BAKHTIN, Mikhail. Os gêneros do discurso. In: Estética da criação verbal. São Paulo: WMF Martins Fontes, 2010, p. 261-306.

BAUDELAIRE, Charles. Os olhos dos pobres. In: Pequenos poemas em prosa (O spleen de Paris). Disponível em: https://iedamagri.files.wordpress.com/2014/07/baudelaire-spleen-de-paris.pdf Acesso em: 02 jul 2017.
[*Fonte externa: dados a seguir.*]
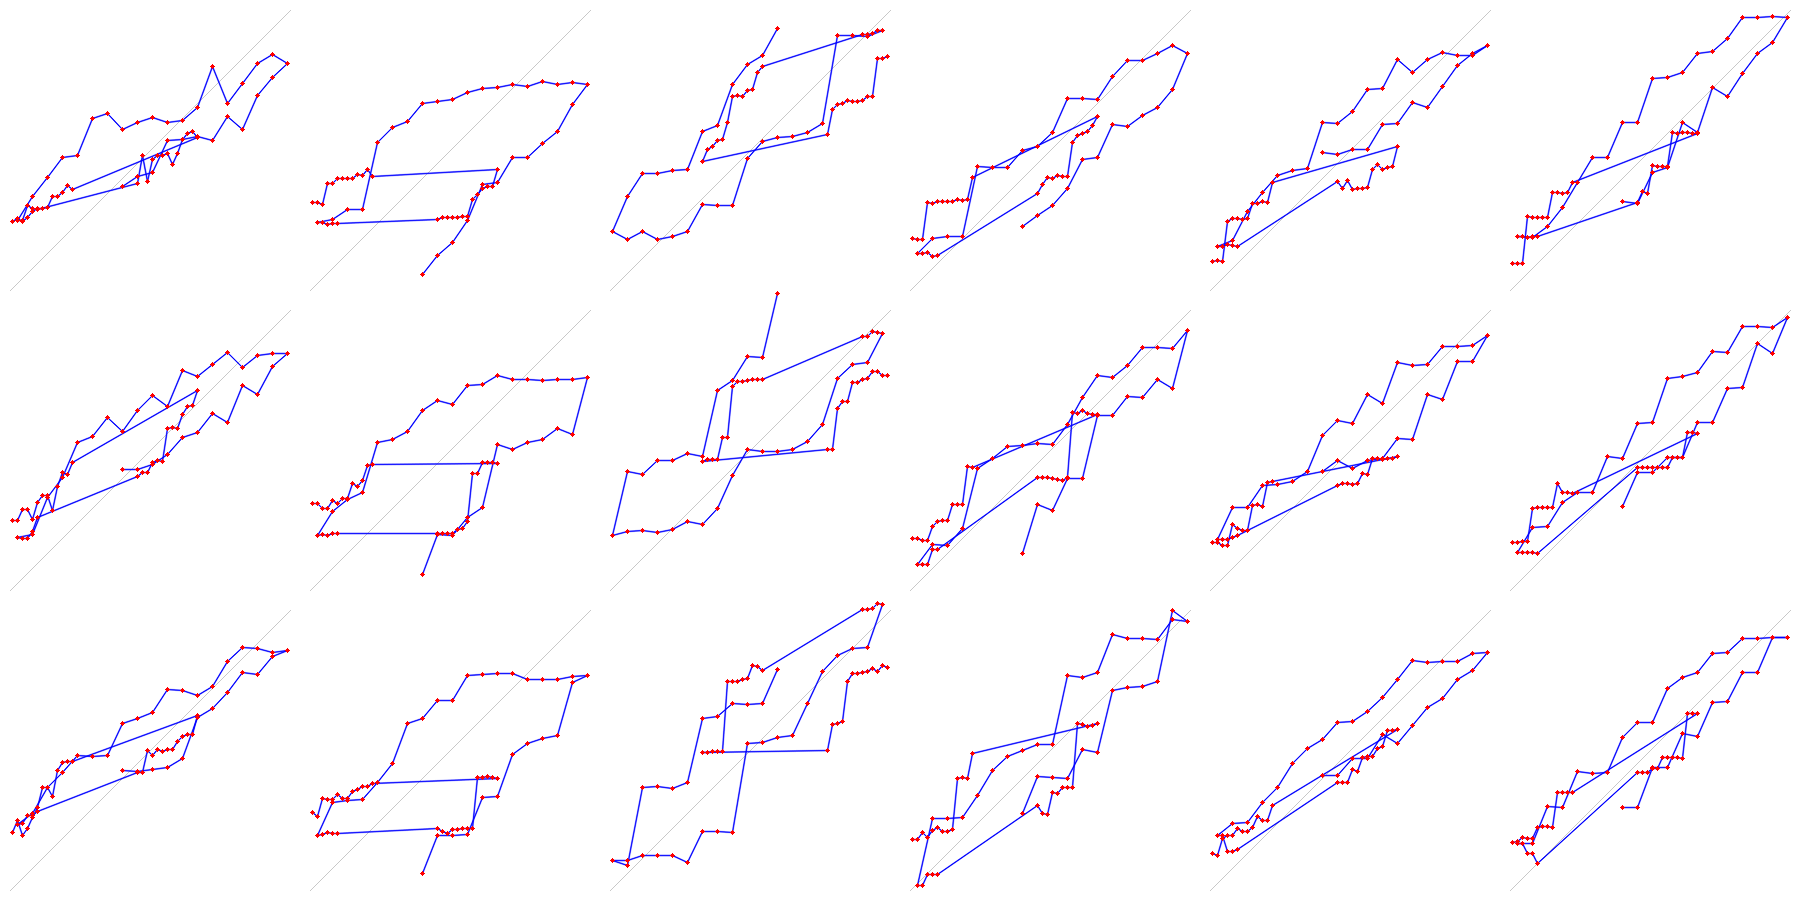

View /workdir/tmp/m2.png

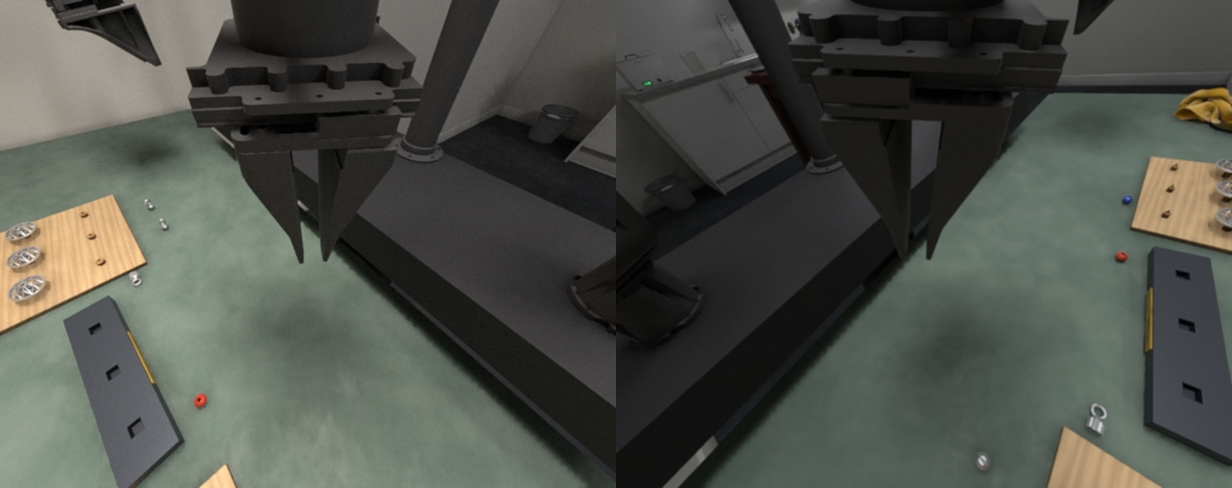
BERMAN, Marshall. A família de olhos. In: Tudo que é sólido desmancha no ar: A aventura da modernidade.  Disponível em: http://www.afoiceeomartelo.com.br/posfsa/Autores/ Berman,%20Marshall/Tudo%20o%20que%20%C3%A9%20s%C3%B3lido%20desmancha%20no%20ar.%20A%20aventura%20da%20modernidade.pdf Acesso em: 02 jul 2017.

BEZERRA, Paulo. Polifonia. In: BRAIT, Beth (org.). Bakhtin: conceitos-chave. São Paulo: Contexto, 2005, p. 191-200.

MACHADO, Irene. Gêneros discursivos. In: BRAIT, Beth (org.). Bakhtin: conceitos-chave. São Paulo: Contexto, 2005, p. 151-166.



 


 
THE CURE. How beautiful you are. In: Kiss me, kiss me, kiss me. New York/Los Angeles: Elektra/Asylum Records, 1987. CD.